Immunofluorescence shows representative GFAP-positive cells (A) and TUJ1-positive cells (B) differentiated from the SVZ neurospheres. Among all the conditioned media, the media from BMSCs alone and ischemic astrocytes alone have GFAP-positive cells comparable to those with normal differentiation medium, the media collected from normal astrocytes, and ischemic astrocytes cocultured with BMSCs obviously increase the percentage of GFAP-positive cells compare with the normal differntiation medium. The fraction of TUJ1-positive cells either did not change or increased, and, as with the GFAP positive cells, it significantly increased only when the SVZ neurospheres were cultured with medium obtained from BMSCs alone. Noggin inhibits the effect of BMSCs and decreases the percentage of GFAP-positive cells differentiated from stem and progenitor cell cultured with normal astrocyte medium and ischemic astrocytes-BMSCs coculture medium. N, normal differentiation medium; M, BMSCs alone cultured medium; A, normal astrocytes alone cultured medium; AD, ischemic astrocytes cultured medium; ADM, ischemic astrocytes with BMSCs cocultured medium. *Compared with N, P < 0.05; **compared with N, P < 0.01; ⁺⁺compared with AD, P < 0.01; ^#compared with no Noggin, P < 0.01; ^#compared with no Noggin, P < 0.001.

Fig. 3

A: Representative Western blot results show the protein level in the SVZ neurospheres cultured in the various conditioned media. B: Semiquantitative results of viarious protein levels. The levels of BMPR1a and total Smad1/5/8 are constant in the SVZ neurospheres in all culture conditions. The level of p-Smad1 in the SVZ neurospheres decrease after culture with the medium from ischemic cultured astrocytes compared with that from normal cultured astrocytes, but it significantly increased when cultured in the medium of ischemic astrocytes cocultured with BMSCs, and this increase was greater than the effect of p-Smad induced by BMSC-alone medium. A similar response of Hes1 expression in the SVZ neurospheres cultured with conditioned media is found. The expression of Hes5 exhibited no significant change. Noggin can prevent all changes, as above mentioned.
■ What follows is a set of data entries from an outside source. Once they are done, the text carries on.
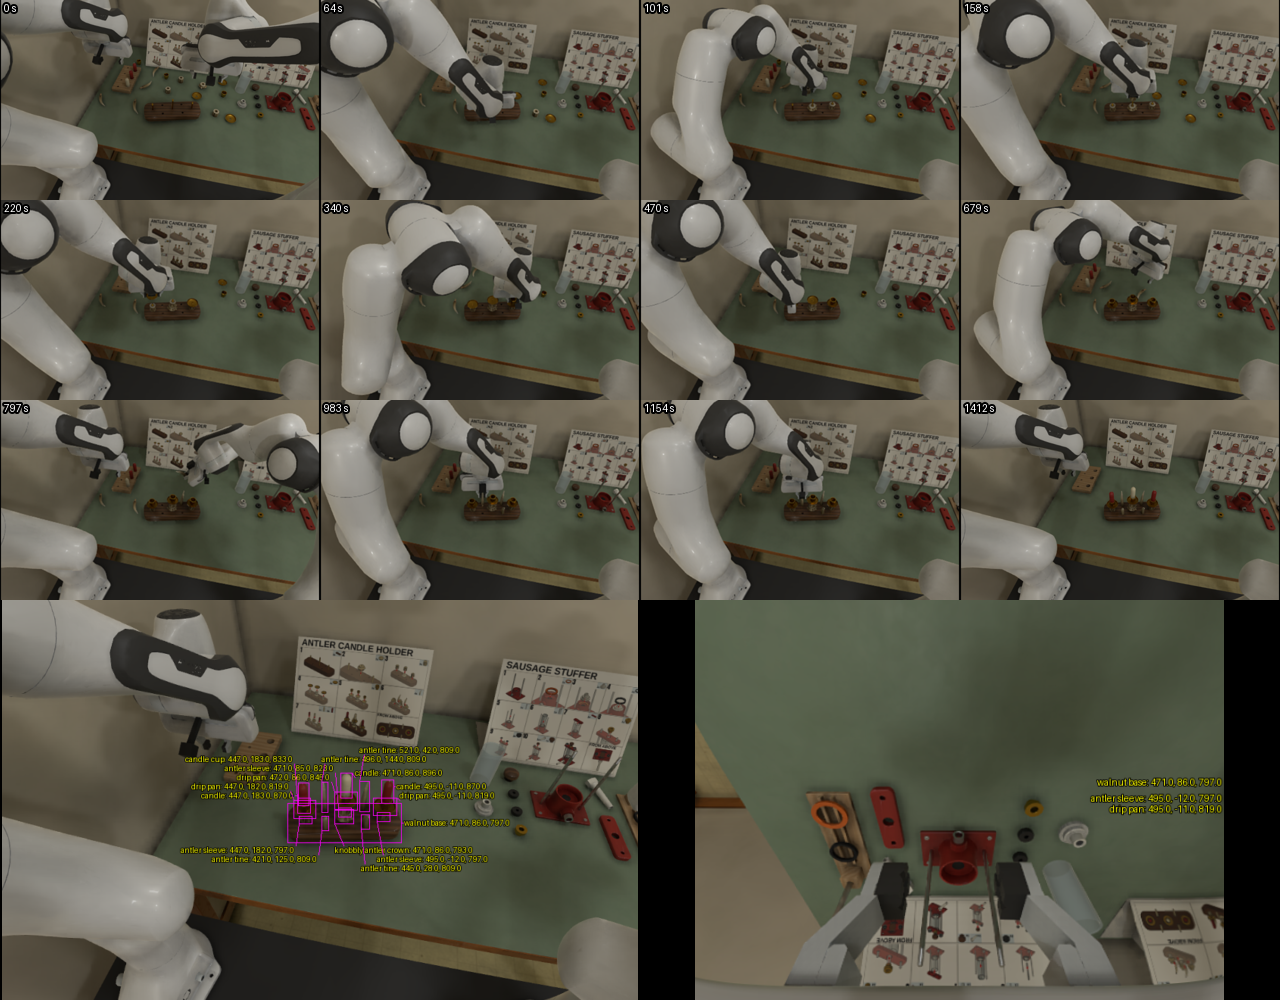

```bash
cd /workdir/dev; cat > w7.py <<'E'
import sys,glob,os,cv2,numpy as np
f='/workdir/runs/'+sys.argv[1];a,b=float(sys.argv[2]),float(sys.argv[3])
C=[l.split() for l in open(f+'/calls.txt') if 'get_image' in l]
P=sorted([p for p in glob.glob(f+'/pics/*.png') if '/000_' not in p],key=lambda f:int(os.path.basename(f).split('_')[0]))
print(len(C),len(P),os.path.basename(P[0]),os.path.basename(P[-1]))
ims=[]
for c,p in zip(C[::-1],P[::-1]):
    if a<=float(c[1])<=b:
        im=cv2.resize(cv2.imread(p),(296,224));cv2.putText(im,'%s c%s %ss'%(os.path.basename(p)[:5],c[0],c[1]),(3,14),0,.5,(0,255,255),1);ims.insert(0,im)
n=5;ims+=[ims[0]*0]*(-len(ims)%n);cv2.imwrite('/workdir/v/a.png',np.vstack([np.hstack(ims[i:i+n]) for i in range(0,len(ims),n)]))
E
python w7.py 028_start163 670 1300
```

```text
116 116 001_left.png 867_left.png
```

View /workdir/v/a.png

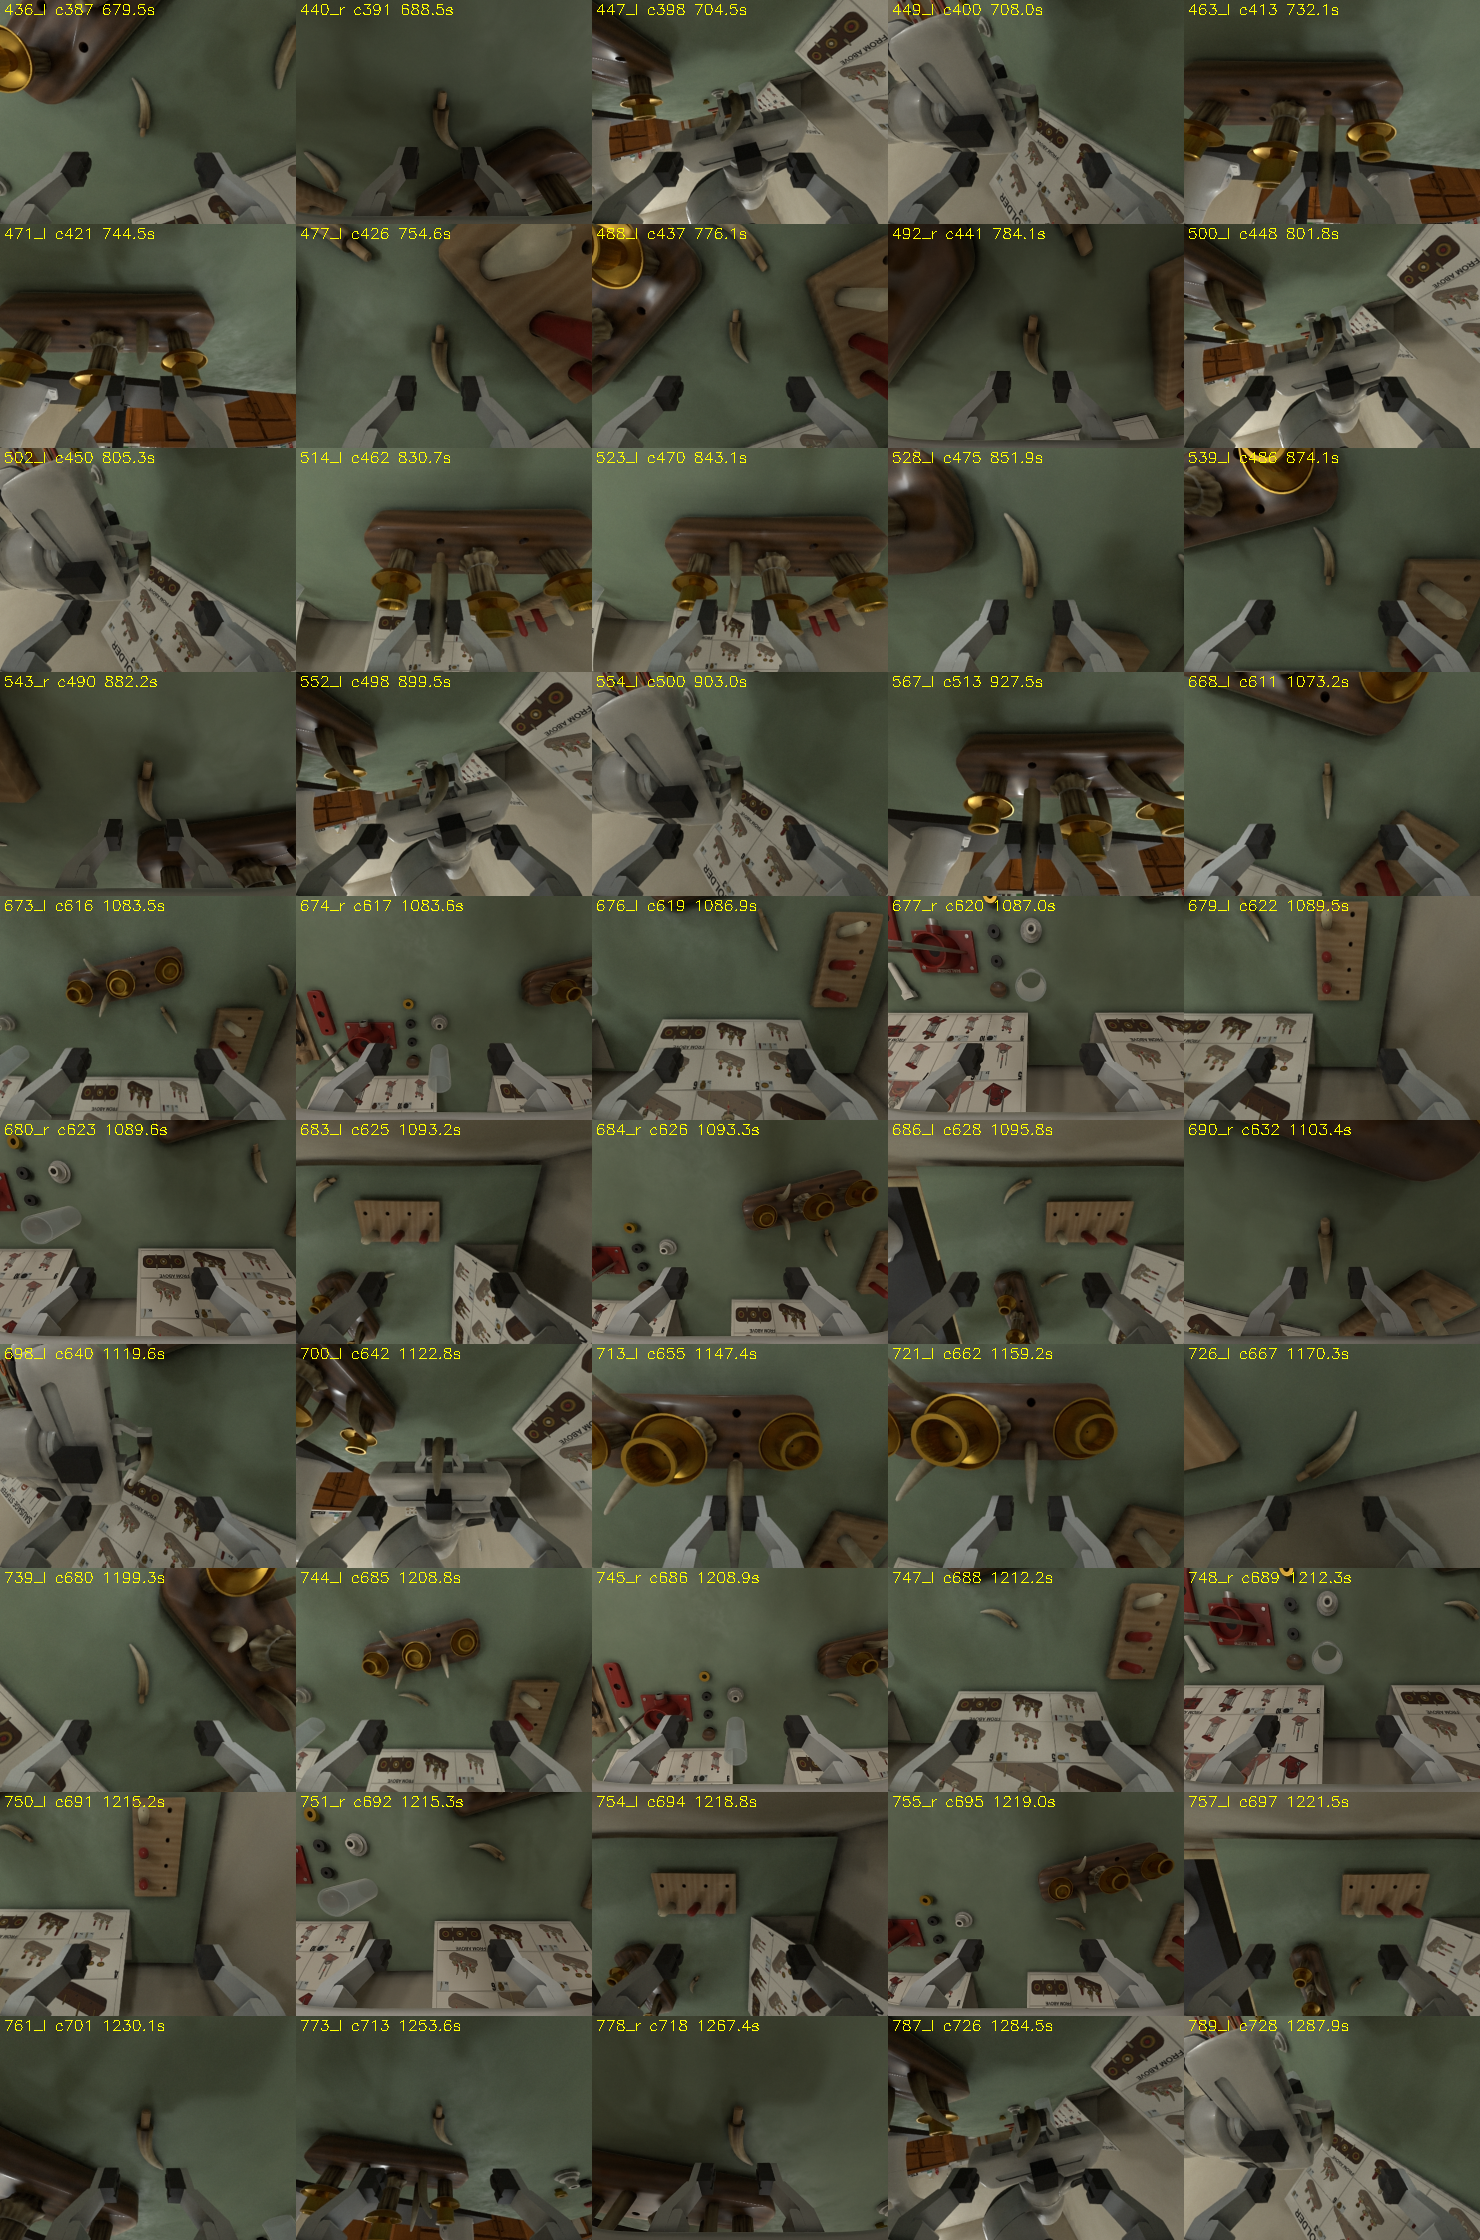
N, normal differentiation medium; M, BMSCs alone cultured medium; A, normal astrocytes alone cultured medium; AD, ischemic astrocytes cultured medium; ADM, ischemic astrocytes with BMSCs cocultured medium. *P < 0.01.

Fig. 4

Coronal section sketch of a rat brain subjected to 2 hr of middle cerebral artery occlusion with BMSC treatment. IBZ, ischemic boundary zone, where the majority of BMSCs survive in the brain and localed (Chen et al., 2001). IC, ischemic core; SVZ, subventricular zone, where cells can proliferate throughout the life of the rats (Gage, 2002) and are amplified after ischemia (Chen et al., 2001).